Aggravated Assault (attempt/cause bodily injury to law
enforcement officer) is a felony of the second degree. 18
Pa.C.S. § 2702(b). The maximum term of imprisonment for a
felony of the second degree is 10 years. 18 Pa.C.S. § 106(b)(3).
Therefore, [Walls’] sentence of incarceration for a maximum of
10 years is within the statutory limit.
****
[Walls] had a prior record score of zero. In this case, the
Deliveries of Marijuana have an offense gravity score of three,
which makes the standard range restorative sanctions to a
minimum of one month of confinement. Thus, the sentences of
one month to 24 months of incarceration for the Deliveries are
within the standard range. Criminal Use of a Communication
Facility has an offense gravity score of five, which makes the
standard range restorative sanctions to a minimum of nine
months of confinement. Thus, the sentences of probation for 30
months for the Criminal Uses are within the standard range.
Resisting Arrest has an offense gravity score of two, which
makes the standard range restorative sanctions.
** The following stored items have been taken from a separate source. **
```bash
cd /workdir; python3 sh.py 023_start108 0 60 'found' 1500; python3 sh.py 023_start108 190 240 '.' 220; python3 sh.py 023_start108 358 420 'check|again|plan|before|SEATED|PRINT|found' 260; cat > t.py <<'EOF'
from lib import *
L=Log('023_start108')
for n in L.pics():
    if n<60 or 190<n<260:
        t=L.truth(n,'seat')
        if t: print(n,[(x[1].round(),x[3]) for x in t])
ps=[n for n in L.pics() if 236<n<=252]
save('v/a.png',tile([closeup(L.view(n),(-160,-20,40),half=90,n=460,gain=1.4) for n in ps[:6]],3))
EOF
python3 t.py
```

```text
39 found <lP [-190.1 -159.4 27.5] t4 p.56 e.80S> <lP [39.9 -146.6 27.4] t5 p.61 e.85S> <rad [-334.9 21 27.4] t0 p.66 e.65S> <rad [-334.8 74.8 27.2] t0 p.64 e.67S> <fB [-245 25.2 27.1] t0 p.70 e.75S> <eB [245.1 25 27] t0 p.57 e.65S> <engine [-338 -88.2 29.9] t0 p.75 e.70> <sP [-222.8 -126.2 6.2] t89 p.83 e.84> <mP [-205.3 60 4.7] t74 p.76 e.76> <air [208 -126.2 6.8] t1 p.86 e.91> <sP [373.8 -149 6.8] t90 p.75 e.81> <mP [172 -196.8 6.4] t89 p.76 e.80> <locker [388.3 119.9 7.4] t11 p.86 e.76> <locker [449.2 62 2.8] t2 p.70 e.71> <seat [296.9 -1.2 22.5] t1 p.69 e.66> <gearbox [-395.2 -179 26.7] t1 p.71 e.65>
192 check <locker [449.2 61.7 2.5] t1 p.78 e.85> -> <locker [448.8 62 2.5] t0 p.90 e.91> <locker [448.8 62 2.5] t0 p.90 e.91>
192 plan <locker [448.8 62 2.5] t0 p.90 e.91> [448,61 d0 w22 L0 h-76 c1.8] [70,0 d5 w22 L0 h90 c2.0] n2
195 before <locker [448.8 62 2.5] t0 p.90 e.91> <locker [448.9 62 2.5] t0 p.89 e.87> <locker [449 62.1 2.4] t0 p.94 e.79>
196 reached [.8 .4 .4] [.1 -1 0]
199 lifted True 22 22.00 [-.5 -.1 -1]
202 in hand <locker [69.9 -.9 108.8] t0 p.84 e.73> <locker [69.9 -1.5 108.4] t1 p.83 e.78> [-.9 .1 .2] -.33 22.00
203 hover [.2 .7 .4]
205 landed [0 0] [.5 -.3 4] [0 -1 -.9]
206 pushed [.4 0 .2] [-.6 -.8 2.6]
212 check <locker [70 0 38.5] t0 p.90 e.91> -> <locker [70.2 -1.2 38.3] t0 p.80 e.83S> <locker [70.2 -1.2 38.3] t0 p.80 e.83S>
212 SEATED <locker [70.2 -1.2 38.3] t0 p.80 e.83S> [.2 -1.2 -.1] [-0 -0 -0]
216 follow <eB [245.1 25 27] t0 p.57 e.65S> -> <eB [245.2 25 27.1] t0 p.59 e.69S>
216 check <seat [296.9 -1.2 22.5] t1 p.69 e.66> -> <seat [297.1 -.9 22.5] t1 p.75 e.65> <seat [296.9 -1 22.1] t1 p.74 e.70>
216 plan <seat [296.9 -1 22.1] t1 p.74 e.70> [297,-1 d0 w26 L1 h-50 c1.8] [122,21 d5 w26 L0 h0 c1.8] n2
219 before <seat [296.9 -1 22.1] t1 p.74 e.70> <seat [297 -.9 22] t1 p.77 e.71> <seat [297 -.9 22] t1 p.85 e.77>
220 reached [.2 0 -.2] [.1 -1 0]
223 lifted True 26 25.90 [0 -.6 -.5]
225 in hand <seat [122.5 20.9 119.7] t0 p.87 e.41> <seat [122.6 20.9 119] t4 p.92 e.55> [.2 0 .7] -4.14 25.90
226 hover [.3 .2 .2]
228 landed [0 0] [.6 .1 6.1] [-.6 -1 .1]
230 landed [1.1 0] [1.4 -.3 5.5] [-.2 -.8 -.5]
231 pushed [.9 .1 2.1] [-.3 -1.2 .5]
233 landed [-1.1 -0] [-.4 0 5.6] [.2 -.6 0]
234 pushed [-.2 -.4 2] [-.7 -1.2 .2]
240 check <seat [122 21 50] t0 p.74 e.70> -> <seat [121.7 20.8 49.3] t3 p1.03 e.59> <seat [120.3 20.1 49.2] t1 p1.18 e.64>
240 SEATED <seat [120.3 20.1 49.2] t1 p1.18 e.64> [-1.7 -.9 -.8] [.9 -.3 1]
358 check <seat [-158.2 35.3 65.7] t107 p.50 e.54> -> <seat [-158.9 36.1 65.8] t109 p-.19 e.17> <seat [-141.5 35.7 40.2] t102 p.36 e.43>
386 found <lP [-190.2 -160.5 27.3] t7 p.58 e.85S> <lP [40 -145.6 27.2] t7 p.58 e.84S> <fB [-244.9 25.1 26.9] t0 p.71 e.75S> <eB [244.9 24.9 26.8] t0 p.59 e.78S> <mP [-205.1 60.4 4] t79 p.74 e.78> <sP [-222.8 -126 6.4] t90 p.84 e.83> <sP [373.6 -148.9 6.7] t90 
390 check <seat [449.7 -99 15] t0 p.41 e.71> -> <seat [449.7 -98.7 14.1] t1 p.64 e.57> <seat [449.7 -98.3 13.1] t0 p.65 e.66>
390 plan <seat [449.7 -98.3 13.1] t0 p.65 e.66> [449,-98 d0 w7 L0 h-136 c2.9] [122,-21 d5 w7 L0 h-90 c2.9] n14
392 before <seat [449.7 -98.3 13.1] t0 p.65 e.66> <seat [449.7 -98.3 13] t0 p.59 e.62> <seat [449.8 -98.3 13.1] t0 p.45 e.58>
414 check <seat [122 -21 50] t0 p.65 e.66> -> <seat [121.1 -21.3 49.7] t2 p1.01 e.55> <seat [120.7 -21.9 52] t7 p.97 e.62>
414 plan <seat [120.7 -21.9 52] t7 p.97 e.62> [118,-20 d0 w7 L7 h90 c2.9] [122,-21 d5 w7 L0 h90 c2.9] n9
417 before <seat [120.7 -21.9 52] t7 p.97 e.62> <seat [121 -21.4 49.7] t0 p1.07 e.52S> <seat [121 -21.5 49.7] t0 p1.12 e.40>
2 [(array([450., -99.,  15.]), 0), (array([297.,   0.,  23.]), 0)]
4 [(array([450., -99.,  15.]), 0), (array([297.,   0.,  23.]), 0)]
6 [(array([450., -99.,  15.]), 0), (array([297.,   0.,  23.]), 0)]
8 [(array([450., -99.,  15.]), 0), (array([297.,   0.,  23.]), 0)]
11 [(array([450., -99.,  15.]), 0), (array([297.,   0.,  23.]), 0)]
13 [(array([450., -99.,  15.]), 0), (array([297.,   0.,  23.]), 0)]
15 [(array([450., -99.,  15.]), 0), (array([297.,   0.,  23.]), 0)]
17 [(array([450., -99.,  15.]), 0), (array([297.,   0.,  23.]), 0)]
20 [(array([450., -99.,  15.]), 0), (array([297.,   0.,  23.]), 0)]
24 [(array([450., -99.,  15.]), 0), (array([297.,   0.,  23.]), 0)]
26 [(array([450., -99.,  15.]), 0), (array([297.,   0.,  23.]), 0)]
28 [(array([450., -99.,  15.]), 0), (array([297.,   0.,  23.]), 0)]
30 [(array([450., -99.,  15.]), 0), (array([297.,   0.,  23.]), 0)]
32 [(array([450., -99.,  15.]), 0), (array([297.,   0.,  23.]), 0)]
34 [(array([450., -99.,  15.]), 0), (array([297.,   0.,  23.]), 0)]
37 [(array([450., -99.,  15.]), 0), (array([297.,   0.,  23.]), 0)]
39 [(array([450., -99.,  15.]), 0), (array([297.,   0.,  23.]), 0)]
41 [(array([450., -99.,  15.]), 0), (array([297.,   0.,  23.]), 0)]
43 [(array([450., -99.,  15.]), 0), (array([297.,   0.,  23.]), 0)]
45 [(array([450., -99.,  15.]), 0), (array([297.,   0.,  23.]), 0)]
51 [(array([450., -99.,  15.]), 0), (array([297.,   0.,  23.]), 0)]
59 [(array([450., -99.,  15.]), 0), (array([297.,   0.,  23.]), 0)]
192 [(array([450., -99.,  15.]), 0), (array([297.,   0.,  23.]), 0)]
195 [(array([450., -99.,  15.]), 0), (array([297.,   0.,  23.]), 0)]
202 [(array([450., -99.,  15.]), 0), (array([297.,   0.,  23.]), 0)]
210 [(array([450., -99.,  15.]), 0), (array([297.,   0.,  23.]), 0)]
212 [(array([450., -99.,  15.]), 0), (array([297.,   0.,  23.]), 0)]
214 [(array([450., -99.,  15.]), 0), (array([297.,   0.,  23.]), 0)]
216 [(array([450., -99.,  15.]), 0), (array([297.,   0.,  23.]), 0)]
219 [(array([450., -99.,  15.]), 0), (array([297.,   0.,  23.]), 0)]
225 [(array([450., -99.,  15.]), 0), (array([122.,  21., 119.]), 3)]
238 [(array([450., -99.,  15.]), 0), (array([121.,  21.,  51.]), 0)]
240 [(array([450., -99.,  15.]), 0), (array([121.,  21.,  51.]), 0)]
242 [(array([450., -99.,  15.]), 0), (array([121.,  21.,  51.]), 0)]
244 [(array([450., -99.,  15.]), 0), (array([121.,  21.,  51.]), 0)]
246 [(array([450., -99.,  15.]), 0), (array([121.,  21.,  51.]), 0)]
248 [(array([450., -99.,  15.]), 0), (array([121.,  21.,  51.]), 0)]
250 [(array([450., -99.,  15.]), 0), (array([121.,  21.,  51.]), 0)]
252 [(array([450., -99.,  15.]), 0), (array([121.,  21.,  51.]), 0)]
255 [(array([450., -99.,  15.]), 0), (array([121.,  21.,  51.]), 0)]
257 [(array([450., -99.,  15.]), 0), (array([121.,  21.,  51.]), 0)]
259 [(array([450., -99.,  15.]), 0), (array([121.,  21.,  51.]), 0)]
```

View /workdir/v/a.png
If a person is
convicted of Resisting Arrest and has a prior record score of
zero, a court can sentence that person to up to three months
minimum confinement and still be within the aggravated range
of the guidelines. Thus, the sentence for Resisting Arrest is in
the aggravated range. In this case, the Aggravated Assault has
an offense gravity score of six, which makes the standard range
three months minimum confinement to 12 months minimum
confinement. If a person has a prior record score of zero and is
convicted of an offense with a gravity score of six, a court can
sentence that person to up to 18 months of minimum
confinement and still be within the aggravated range of the
guidelines. [Walls’] sentence of two and a half years to 10 years
for Aggravated Assault is above the aggravated range.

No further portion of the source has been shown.